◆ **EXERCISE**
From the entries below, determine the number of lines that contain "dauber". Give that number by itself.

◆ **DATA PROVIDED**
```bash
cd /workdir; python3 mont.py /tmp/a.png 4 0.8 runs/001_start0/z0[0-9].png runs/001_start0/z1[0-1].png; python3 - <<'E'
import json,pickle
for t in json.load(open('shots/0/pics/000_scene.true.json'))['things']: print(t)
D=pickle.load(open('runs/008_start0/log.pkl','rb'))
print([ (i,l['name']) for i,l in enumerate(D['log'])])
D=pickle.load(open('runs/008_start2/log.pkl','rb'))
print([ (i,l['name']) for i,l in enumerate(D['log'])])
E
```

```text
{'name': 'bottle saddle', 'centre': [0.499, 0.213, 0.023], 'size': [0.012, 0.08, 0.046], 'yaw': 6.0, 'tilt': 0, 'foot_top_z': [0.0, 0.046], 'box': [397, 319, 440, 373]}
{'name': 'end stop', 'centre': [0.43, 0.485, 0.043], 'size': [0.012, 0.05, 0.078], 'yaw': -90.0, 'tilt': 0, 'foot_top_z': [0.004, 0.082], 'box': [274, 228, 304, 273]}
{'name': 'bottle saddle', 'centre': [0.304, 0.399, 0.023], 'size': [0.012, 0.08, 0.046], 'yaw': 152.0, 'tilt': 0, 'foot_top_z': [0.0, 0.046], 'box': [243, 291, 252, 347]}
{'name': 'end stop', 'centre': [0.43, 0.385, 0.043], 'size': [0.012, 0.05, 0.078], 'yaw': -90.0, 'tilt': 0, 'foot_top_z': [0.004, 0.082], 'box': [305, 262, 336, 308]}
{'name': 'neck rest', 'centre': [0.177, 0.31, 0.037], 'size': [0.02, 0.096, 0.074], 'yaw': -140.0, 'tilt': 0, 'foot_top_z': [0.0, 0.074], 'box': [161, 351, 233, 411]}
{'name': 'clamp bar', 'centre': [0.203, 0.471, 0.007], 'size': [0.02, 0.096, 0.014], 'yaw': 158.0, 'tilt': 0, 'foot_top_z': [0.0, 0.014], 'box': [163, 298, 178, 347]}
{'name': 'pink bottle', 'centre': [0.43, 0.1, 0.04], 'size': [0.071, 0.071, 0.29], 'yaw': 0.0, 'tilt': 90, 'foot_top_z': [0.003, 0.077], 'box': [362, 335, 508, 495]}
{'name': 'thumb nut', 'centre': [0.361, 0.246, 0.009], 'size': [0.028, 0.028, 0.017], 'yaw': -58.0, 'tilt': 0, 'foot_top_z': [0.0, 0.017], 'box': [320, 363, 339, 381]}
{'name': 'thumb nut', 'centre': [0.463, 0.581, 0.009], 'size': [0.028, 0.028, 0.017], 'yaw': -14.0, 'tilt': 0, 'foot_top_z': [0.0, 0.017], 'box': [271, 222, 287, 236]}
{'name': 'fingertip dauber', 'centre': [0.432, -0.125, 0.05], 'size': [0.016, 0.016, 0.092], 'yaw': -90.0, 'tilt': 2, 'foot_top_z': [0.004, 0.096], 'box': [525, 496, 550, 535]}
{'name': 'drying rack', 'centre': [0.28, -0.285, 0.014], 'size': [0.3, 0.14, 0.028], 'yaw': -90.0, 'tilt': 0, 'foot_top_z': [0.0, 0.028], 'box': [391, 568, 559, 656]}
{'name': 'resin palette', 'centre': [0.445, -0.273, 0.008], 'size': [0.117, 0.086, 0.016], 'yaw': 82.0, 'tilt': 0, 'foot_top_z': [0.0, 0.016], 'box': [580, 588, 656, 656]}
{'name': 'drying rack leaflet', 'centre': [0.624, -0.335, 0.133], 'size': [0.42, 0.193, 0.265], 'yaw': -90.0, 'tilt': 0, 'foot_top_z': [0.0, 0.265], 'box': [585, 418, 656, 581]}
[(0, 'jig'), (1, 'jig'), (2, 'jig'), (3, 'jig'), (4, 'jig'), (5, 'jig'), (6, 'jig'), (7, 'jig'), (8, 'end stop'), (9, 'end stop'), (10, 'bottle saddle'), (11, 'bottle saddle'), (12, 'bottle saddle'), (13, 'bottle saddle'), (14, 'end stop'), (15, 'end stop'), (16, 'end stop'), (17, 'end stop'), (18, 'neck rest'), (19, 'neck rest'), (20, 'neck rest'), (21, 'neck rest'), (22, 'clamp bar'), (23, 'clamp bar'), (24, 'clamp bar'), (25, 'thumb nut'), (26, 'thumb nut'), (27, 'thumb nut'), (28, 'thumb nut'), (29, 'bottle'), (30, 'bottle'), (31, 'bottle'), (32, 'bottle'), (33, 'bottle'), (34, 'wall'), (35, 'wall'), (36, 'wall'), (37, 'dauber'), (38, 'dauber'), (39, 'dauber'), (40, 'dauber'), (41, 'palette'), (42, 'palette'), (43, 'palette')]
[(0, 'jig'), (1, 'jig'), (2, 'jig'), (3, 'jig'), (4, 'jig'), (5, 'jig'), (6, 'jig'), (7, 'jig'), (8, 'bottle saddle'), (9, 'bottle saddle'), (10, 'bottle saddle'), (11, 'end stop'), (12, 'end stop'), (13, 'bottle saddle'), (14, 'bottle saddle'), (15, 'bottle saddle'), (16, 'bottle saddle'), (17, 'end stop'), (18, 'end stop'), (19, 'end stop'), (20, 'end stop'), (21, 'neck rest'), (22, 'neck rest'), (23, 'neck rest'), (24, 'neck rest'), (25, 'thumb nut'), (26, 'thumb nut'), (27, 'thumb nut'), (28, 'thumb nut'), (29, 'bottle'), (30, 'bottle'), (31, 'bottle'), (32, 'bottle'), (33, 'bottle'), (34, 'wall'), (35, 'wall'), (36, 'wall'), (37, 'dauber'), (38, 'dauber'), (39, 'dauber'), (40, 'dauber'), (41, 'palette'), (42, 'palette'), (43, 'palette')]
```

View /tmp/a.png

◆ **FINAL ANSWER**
3